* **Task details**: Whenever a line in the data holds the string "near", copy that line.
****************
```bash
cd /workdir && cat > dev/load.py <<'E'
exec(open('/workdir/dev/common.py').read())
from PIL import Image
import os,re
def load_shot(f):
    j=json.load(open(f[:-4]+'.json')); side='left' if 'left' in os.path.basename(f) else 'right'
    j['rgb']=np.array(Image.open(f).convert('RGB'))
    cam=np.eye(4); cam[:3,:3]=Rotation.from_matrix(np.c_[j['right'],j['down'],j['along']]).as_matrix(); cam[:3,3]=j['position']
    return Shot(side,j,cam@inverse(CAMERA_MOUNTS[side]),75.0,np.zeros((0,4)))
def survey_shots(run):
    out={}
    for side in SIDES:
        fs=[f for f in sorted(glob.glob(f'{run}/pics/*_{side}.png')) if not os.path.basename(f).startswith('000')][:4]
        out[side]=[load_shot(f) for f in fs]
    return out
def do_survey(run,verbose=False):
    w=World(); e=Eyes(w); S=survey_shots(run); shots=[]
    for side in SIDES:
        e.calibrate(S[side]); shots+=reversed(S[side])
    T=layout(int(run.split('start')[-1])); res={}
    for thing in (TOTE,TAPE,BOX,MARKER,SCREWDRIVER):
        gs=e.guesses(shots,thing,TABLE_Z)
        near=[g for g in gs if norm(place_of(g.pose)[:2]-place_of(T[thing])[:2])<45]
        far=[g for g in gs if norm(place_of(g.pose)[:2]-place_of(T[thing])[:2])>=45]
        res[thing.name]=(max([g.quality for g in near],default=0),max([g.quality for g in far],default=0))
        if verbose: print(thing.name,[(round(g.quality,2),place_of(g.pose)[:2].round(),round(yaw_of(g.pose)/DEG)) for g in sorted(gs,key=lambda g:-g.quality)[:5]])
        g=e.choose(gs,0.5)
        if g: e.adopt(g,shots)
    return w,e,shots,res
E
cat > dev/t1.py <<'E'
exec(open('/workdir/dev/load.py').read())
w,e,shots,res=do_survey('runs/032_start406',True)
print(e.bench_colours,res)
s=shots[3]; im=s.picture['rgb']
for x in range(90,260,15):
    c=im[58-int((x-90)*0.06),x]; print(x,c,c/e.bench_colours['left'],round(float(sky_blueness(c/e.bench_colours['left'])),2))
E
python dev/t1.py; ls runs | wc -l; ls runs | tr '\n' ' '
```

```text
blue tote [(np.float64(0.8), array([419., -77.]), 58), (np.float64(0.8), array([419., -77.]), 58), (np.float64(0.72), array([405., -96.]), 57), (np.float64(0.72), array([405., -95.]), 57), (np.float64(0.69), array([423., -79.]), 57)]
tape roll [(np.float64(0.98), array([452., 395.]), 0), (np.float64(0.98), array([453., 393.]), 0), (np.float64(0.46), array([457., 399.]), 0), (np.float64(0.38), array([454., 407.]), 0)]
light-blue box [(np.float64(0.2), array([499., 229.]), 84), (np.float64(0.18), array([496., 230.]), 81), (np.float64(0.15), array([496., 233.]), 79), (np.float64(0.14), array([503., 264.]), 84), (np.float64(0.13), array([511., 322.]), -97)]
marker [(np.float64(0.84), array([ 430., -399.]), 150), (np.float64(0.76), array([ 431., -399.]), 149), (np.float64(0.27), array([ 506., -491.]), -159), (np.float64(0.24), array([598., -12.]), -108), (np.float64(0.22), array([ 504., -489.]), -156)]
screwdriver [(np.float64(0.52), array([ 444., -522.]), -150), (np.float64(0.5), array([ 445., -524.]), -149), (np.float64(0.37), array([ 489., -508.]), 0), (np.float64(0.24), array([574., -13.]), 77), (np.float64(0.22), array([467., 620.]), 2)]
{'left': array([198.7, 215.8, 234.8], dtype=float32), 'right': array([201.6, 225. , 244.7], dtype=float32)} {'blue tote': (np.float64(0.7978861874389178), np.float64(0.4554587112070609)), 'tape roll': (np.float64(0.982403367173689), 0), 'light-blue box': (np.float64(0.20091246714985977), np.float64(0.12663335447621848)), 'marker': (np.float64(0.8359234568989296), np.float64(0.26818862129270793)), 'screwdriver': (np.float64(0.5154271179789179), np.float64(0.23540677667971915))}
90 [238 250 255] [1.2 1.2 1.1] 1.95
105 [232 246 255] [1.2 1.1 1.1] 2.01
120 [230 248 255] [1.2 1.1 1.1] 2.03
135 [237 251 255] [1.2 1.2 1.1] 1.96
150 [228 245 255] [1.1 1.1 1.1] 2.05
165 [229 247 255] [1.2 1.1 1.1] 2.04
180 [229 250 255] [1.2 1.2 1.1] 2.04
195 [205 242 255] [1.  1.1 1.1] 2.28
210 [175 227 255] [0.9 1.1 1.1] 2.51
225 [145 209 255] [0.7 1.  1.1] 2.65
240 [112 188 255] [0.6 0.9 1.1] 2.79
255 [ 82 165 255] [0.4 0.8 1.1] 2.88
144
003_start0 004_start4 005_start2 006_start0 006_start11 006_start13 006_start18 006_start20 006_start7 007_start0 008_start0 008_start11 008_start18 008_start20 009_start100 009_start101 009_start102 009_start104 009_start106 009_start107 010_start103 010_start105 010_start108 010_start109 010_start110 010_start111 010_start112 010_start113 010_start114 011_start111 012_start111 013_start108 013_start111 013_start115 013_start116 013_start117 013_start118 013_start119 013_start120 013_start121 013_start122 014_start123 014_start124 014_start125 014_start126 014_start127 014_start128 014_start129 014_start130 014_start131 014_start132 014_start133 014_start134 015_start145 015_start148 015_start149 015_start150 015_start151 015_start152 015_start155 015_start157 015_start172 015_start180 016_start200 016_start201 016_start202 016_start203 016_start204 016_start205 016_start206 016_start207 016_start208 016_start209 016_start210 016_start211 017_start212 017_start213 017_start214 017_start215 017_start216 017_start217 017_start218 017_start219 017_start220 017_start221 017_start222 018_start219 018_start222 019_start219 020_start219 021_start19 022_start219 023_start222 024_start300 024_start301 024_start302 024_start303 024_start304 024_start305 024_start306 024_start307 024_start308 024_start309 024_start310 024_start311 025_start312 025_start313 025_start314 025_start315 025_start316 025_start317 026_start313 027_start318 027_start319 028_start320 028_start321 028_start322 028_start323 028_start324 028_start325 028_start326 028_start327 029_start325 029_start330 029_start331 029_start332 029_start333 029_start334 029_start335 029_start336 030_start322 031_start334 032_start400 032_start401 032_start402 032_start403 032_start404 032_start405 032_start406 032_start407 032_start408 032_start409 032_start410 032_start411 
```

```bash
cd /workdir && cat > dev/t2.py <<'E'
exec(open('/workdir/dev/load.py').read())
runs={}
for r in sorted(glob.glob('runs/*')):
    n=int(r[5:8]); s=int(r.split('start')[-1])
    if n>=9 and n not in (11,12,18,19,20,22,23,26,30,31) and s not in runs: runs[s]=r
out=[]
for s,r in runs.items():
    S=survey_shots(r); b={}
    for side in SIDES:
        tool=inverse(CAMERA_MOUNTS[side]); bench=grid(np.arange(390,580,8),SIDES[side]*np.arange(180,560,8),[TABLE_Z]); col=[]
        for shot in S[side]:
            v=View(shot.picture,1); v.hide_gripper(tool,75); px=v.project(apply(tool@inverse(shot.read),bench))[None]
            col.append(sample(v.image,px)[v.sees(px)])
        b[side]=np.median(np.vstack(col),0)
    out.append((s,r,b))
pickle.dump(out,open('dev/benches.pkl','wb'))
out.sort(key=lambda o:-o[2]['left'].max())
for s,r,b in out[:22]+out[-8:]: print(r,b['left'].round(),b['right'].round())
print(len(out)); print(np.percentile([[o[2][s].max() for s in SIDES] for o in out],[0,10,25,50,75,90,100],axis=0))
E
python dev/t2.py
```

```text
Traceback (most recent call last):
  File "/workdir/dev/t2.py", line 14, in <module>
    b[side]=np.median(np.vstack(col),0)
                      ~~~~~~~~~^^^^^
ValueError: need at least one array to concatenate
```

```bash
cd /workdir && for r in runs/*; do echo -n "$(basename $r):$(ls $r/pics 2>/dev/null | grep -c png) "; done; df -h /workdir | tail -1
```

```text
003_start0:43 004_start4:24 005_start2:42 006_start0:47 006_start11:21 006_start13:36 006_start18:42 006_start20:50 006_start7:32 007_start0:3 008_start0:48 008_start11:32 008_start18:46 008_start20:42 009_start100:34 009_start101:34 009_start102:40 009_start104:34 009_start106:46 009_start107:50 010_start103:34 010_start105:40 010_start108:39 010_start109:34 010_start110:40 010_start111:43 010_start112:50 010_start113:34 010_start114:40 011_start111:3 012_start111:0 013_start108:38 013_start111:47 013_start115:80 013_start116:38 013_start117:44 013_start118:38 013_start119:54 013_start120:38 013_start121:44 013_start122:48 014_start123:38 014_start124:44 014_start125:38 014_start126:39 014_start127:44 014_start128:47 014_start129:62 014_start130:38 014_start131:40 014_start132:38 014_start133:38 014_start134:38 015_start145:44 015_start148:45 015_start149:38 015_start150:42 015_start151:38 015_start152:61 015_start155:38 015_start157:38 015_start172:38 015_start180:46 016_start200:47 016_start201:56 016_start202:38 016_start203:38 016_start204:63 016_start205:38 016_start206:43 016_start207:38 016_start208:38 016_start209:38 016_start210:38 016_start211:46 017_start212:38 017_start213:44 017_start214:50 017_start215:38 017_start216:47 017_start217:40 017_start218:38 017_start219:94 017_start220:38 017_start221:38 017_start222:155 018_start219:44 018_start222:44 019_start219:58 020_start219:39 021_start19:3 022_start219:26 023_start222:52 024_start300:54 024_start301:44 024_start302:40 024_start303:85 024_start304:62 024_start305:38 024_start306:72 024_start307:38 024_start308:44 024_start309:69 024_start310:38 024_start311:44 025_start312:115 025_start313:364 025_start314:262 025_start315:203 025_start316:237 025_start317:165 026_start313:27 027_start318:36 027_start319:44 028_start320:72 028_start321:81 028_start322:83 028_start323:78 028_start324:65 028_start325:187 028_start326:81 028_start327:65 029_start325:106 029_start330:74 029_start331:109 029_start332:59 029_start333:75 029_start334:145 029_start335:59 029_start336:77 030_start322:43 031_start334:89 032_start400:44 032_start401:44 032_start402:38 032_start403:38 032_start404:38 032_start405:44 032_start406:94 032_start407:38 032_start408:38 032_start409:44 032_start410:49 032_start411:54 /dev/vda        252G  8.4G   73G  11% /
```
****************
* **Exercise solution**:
        near=[g for g in gs if norm(place_of(g.pose)[:2]-place_of(T[thing])[:2])<45]
        res[thing.name]=(max([g.quality for g in near],default=0),max([g.quality for g in far],default=0))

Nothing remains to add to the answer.